Is this the return of Frank Castle – or the start of something else? Frank Castle has disappeared, but evil will always need to be punished. With all-new threats rising to claim innocent victims, criminals will need to beware of a dangerous vigilante hunting them from the shadows. Who is the new Punisher? What put him on his path of vengeance? And when the smoke clears, will he even make it out alive?

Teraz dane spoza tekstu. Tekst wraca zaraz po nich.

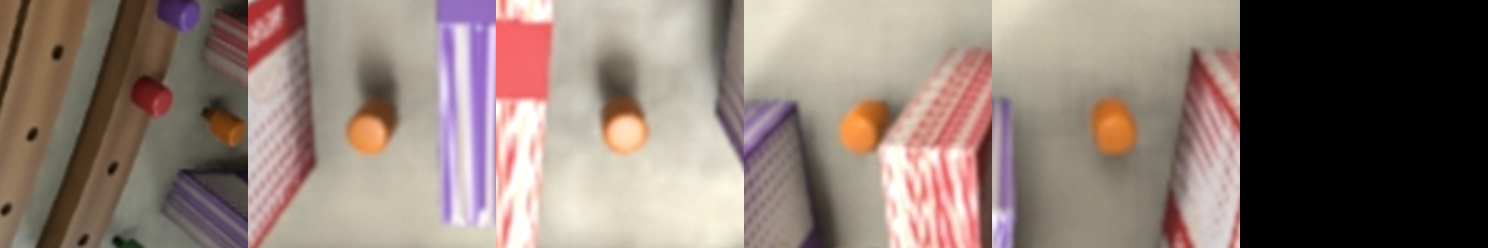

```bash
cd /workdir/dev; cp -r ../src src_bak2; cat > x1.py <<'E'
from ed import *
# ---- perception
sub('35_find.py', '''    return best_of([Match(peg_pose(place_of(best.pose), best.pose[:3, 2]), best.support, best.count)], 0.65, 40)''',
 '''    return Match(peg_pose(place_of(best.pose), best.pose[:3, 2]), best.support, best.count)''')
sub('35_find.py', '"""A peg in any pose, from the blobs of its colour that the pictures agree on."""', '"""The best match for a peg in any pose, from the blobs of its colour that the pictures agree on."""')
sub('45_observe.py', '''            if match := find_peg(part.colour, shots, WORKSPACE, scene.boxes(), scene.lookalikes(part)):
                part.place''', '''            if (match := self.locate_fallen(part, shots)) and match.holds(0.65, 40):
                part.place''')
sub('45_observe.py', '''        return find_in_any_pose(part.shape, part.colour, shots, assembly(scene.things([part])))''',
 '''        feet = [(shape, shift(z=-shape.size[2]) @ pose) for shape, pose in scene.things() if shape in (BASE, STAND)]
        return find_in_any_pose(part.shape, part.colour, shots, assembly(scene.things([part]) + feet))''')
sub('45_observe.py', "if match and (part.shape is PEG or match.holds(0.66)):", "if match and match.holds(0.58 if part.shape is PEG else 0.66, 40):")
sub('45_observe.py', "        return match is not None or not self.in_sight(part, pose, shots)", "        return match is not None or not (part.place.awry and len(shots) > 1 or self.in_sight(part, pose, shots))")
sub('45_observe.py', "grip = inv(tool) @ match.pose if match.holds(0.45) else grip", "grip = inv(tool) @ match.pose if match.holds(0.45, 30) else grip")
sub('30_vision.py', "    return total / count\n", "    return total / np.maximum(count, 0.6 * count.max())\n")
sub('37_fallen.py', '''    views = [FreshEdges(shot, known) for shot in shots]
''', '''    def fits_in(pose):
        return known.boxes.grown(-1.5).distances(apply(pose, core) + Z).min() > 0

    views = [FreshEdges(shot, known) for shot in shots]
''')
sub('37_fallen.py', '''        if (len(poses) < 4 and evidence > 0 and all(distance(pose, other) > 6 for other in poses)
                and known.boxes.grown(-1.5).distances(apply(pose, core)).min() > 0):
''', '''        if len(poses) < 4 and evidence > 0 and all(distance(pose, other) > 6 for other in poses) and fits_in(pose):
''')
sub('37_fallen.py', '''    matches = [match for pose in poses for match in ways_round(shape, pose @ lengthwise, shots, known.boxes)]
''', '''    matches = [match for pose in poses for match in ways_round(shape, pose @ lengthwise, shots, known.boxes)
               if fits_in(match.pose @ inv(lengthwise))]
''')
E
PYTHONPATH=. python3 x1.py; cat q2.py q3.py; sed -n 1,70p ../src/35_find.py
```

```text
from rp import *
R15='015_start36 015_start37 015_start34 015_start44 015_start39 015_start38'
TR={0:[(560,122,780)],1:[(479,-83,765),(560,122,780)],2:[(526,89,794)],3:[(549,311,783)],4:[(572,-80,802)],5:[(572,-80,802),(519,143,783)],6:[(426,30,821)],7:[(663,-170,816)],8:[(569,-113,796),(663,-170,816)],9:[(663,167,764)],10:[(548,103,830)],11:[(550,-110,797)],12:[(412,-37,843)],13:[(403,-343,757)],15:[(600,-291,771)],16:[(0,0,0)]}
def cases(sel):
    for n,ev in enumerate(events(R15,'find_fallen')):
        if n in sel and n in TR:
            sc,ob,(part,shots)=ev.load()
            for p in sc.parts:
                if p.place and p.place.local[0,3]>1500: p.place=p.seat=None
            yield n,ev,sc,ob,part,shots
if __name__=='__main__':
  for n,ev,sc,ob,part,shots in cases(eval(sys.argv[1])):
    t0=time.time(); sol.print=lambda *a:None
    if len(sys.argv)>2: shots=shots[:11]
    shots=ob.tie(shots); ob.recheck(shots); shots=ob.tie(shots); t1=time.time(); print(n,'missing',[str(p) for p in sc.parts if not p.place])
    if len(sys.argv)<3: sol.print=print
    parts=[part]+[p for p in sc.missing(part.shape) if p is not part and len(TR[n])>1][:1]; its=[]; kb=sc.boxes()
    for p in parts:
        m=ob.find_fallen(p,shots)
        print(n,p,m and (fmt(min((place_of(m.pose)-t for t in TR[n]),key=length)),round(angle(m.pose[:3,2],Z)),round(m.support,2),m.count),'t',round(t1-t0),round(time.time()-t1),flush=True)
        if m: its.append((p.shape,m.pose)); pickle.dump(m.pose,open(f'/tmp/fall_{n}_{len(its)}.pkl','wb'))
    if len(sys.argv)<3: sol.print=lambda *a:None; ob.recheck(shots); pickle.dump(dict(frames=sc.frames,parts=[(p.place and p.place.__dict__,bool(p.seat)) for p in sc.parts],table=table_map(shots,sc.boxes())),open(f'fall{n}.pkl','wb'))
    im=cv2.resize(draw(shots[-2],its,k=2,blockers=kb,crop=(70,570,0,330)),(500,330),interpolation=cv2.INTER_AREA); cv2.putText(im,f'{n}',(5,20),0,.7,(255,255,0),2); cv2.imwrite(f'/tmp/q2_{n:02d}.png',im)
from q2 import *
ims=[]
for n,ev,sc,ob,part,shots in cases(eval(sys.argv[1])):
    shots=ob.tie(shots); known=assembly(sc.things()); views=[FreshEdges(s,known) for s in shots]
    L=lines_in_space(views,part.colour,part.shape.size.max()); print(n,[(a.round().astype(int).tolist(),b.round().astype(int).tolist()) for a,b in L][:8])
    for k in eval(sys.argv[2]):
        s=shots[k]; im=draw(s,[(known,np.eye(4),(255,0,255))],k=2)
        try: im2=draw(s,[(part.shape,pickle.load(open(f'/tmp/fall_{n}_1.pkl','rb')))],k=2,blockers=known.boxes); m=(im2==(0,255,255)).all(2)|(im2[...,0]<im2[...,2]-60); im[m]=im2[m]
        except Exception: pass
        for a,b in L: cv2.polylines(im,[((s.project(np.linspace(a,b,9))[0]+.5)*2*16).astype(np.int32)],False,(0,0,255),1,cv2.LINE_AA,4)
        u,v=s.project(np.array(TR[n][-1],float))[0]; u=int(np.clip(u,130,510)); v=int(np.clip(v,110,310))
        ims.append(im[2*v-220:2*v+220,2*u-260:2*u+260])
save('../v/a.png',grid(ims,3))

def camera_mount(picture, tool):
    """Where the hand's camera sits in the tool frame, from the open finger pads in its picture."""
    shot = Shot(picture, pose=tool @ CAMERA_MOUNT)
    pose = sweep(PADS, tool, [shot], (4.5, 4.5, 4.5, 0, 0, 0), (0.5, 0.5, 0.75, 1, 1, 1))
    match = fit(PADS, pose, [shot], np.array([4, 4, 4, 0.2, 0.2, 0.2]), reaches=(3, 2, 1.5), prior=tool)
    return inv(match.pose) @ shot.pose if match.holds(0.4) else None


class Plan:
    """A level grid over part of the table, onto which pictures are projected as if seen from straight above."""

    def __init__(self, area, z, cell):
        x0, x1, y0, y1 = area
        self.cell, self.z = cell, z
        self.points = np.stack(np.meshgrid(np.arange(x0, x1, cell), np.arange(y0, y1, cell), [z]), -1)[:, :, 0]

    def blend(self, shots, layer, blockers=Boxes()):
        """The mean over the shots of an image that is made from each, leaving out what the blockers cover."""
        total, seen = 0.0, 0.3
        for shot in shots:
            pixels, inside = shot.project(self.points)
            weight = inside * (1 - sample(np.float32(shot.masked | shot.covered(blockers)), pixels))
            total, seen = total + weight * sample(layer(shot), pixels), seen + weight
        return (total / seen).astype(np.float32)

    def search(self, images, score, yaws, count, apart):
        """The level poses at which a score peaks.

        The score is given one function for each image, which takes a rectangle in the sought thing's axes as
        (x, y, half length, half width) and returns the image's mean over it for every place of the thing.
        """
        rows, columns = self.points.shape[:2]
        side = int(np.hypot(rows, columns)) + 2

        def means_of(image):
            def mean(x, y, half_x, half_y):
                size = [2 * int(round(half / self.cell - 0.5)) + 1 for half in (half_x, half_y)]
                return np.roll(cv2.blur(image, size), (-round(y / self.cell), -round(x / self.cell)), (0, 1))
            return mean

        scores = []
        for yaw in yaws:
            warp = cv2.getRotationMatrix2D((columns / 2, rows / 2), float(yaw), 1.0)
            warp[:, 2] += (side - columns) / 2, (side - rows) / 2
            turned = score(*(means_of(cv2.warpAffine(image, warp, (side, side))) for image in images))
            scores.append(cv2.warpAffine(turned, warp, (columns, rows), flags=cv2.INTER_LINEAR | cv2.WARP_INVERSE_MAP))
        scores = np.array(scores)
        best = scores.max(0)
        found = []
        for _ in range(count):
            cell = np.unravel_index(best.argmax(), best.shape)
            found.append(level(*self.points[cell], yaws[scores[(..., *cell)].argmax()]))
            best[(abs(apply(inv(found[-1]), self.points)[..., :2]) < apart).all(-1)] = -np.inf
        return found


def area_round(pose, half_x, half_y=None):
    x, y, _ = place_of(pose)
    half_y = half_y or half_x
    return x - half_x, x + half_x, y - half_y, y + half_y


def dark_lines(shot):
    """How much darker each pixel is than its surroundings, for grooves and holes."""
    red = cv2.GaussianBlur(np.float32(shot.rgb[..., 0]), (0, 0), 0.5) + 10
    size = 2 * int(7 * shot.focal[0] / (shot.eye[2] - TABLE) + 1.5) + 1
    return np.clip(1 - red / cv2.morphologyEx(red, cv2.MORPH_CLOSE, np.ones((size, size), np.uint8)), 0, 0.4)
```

It’s John Wick meets The Fugitive in this action-packed new saga from Ringo Award-winning writer David Pepose (SAVAGE AVENGERS, MOON KNIGHT: CITY OF THE DEAD) and Eisner and Harvey Award-nominated artist Dave Wachter (PLANET OF THE APES, X-MEN LEGENDS), as the Marvel Universe meets the next generation of punishment!
Marvel potrzebował nowego Punishera na nowe czasy. Co prawda nie widzę sensu w takim podejściu, ale to ich wybór. Więc zrobili tego tu i to całkiem nieźle. Historia jest konkretna, lepsza od tego, co serwował nam Aaron, poważna, przyziemna, z całkiem spora dozą mroku. Trochę odmieniająca to wszystko, a trochę nadal czerpiąca z tego co było…
No spoko jest. Na razie nic nie rwie, nie poraża, ale i nie czuć zawodu. Przyjemnie się czyta, pewna zakusa w tym jest, a szata graficzna robi naprawdę dobrze. Efekt finalny jest taki, że jeśli chcecie, śmiało możecie sięgnąć. Wiadomo, lepiej po klasykę, szczególnie Ennisa i Aarona (w Max) dał radę, ale i ten numer nadaje się do poznania.